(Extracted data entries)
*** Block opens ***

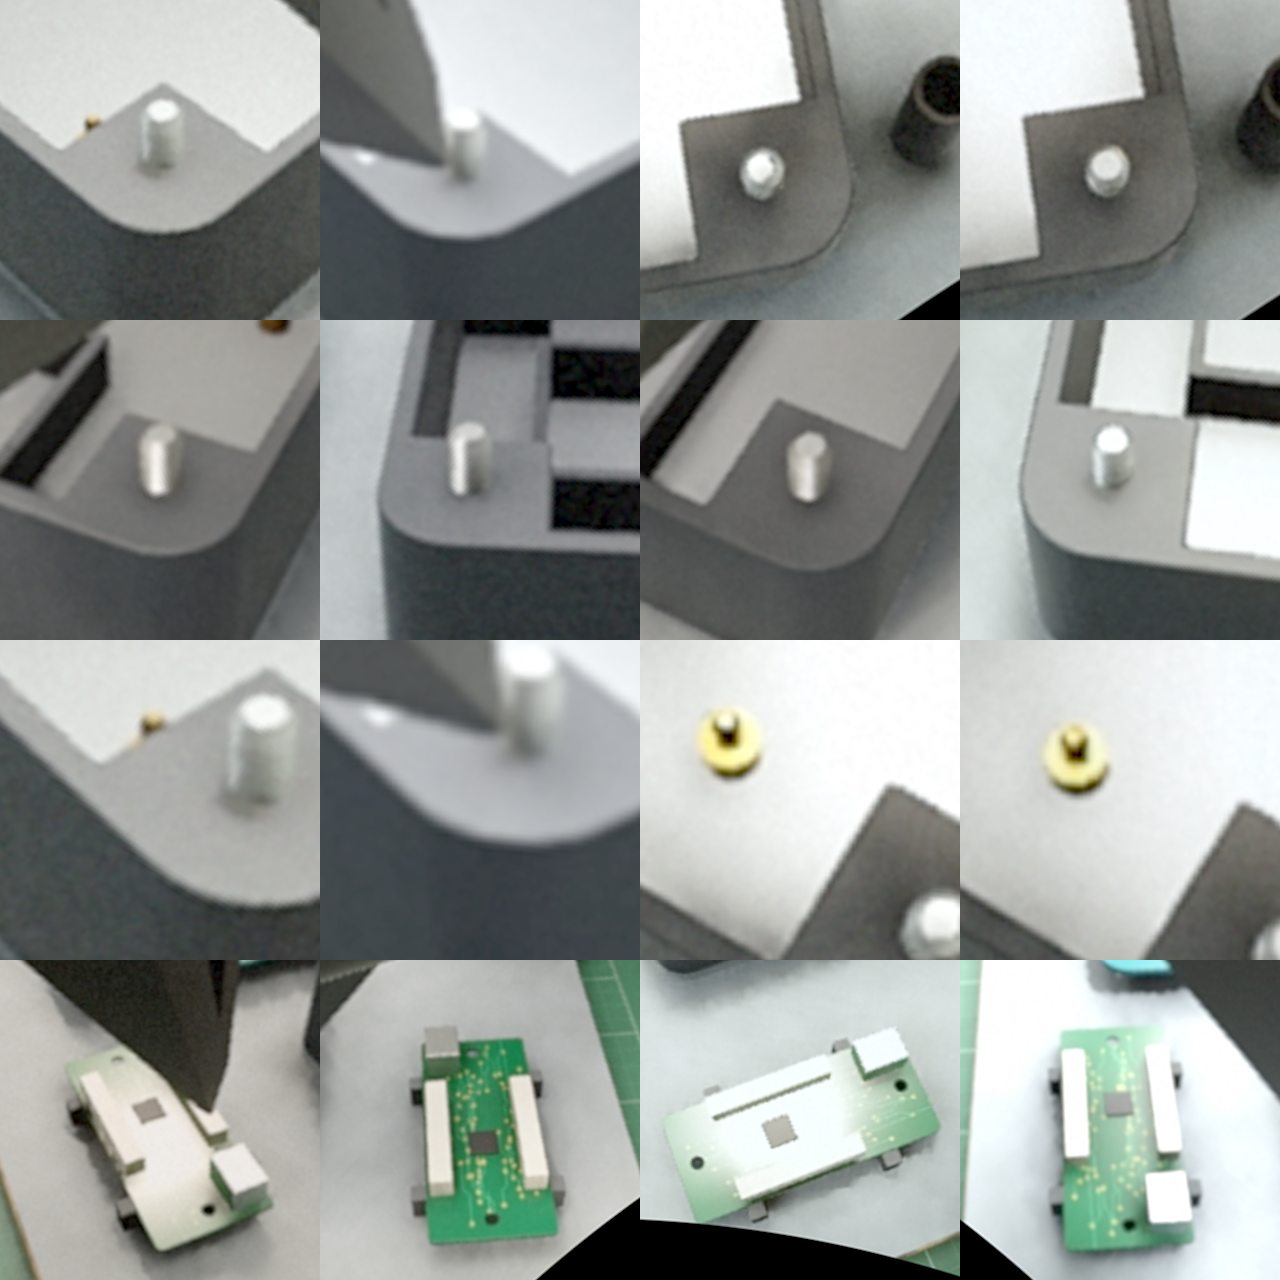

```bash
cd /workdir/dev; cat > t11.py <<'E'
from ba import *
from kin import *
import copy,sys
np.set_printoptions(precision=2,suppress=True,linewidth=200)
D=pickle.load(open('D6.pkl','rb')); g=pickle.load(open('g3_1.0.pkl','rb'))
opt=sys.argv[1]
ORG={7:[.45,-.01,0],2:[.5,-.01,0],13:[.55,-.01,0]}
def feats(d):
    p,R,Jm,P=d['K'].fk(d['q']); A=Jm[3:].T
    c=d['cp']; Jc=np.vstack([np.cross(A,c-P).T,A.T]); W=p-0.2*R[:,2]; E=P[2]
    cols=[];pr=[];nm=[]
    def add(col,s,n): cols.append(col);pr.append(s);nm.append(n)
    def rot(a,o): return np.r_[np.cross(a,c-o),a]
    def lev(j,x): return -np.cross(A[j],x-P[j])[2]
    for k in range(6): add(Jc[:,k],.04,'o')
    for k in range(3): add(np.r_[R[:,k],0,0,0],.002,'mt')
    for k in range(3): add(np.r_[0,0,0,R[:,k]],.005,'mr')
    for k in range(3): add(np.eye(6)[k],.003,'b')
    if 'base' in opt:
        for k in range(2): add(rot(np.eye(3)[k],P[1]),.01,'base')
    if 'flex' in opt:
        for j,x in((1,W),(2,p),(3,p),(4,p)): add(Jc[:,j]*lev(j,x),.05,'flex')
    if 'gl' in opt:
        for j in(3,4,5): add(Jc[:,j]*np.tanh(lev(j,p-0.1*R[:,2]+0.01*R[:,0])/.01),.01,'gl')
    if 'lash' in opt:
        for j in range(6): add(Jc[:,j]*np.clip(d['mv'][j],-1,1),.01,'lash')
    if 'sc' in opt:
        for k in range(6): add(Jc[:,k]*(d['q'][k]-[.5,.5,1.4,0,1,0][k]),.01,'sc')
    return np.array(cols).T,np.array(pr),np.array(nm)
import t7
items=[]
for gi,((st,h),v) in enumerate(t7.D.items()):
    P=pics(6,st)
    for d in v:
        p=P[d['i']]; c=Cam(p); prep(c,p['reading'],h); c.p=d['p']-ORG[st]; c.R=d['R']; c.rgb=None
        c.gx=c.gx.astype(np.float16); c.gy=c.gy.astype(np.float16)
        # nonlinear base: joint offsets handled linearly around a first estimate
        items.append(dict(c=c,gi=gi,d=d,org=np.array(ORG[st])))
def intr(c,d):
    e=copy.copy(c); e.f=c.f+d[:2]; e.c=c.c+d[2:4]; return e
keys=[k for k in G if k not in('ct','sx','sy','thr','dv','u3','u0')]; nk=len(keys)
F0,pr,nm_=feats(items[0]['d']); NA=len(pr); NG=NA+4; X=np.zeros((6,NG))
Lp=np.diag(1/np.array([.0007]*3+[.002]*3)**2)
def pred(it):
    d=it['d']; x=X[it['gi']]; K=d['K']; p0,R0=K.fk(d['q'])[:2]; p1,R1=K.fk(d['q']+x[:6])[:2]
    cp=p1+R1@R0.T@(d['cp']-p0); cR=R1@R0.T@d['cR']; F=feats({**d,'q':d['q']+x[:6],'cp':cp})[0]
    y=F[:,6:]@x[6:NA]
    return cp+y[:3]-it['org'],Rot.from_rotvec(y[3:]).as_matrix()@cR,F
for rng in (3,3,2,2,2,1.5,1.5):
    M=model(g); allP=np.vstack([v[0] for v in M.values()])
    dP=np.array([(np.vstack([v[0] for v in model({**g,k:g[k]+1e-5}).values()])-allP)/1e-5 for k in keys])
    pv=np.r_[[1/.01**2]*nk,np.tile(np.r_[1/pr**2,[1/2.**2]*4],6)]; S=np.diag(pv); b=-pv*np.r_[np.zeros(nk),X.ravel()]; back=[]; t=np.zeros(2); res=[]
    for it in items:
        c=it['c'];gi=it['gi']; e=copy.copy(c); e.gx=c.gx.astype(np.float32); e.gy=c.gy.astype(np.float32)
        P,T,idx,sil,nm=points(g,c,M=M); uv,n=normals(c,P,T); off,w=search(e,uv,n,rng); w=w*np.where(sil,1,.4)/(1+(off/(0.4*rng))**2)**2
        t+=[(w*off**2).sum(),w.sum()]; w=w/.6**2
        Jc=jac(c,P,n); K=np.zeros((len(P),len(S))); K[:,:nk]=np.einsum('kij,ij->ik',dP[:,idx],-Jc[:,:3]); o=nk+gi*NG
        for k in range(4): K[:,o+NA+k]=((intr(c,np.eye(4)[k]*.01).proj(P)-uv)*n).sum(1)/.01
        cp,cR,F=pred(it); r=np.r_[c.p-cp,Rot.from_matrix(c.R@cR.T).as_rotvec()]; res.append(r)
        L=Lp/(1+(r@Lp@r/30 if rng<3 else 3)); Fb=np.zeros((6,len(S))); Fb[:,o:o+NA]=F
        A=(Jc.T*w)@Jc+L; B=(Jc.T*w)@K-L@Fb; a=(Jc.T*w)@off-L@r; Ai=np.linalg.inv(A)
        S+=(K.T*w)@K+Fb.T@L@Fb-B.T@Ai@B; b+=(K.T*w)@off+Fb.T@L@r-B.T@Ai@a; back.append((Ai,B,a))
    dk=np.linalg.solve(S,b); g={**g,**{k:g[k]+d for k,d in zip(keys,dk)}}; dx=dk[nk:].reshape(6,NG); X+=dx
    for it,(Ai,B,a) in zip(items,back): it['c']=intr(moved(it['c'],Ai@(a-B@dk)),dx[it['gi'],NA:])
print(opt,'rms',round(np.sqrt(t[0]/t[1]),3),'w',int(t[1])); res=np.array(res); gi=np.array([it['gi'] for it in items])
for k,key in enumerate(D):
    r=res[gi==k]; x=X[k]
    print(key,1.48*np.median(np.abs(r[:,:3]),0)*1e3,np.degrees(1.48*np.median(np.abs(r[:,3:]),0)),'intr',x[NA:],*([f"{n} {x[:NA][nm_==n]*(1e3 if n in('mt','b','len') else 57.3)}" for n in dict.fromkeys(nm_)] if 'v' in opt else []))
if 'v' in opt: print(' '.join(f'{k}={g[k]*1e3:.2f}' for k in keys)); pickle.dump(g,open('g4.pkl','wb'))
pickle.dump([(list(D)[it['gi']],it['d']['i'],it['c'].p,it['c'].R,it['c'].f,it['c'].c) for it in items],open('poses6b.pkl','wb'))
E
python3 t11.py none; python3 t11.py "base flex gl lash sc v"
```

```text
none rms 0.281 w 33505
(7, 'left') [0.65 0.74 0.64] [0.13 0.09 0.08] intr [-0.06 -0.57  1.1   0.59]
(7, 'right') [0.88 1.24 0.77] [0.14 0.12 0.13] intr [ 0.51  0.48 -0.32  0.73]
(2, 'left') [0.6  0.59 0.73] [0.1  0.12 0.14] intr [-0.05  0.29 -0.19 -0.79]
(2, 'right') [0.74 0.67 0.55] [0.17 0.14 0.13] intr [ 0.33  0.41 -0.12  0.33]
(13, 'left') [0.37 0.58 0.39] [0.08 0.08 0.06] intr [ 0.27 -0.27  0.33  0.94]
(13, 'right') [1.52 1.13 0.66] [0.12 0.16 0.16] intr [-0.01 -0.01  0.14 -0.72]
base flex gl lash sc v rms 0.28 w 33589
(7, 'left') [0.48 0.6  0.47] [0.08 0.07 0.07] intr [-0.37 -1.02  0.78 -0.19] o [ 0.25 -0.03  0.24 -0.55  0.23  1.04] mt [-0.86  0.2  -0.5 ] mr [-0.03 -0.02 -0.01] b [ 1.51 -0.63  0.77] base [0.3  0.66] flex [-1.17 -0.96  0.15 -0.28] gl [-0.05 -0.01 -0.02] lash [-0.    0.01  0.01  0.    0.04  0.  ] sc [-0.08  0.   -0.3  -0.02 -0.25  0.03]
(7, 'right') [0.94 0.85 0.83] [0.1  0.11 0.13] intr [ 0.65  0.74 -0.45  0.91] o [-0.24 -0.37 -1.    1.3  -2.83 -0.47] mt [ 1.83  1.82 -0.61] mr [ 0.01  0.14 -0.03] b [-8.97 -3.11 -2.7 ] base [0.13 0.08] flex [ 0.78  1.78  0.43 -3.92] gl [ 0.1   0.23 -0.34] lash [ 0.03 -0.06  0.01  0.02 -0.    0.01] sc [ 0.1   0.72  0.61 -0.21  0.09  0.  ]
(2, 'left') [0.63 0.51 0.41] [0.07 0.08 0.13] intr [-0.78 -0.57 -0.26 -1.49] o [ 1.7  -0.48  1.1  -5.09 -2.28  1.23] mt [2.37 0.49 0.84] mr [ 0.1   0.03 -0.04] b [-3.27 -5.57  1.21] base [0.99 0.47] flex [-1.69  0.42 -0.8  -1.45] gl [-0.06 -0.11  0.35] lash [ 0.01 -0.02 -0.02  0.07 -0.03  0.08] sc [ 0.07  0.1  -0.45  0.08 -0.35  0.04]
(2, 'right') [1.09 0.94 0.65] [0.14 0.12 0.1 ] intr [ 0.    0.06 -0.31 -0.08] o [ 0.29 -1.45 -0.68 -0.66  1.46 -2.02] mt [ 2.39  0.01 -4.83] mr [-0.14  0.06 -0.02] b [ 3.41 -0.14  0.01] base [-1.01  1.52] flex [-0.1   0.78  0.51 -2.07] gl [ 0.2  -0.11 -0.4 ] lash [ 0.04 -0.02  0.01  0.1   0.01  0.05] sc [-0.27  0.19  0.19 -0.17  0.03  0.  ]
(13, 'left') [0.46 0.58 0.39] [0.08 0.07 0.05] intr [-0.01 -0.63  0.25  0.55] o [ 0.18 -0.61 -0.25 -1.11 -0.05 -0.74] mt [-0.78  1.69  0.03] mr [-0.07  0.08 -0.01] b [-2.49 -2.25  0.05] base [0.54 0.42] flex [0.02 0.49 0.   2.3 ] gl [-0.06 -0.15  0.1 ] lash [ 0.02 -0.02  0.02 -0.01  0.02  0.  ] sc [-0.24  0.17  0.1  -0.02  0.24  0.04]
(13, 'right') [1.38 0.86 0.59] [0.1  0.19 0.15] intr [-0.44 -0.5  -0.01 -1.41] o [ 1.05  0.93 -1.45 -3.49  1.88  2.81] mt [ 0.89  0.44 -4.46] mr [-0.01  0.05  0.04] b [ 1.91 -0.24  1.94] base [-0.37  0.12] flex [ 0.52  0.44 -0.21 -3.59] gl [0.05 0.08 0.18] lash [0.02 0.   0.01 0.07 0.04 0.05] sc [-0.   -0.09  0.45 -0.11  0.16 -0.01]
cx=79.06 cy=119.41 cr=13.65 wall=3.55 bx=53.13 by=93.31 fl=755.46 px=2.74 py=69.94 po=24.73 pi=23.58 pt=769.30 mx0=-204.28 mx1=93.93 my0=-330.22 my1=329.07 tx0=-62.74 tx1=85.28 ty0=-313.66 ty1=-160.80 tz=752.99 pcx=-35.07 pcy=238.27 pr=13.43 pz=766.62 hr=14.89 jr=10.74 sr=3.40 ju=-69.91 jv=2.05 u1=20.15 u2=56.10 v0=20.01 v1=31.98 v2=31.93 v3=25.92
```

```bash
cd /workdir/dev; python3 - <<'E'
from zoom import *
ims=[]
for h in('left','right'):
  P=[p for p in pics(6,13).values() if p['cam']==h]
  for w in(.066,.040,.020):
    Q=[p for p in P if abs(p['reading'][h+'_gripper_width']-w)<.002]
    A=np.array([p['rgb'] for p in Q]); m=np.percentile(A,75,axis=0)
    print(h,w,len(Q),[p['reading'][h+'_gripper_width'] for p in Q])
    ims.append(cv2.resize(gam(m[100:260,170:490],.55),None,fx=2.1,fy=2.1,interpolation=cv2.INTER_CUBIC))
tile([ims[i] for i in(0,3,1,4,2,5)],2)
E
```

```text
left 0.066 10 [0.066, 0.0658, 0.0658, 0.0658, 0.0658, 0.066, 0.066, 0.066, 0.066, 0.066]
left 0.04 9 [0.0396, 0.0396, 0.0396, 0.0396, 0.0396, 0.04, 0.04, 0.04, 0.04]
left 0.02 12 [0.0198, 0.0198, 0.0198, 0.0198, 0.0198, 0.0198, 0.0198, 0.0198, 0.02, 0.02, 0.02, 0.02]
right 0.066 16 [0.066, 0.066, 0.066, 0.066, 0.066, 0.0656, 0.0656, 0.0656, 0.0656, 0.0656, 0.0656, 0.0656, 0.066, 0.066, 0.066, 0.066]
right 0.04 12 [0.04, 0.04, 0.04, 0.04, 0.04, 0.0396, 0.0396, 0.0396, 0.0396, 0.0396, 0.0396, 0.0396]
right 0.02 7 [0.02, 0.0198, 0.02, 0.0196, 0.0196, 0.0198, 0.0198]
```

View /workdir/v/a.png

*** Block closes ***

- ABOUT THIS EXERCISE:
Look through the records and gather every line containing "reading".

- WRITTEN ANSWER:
        p=P[d['i']]; c=Cam(p); prep(c,p['reading'],h); c.p=d['p']-ORG[st]; c.R=d['R']; c.rgb=None
    Q=[p for p in P if abs(p['reading'][h+'_gripper_width']-w)<.002]
    print(h,w,len(Q),[p['reading'][h+'_gripper_width'] for p in Q])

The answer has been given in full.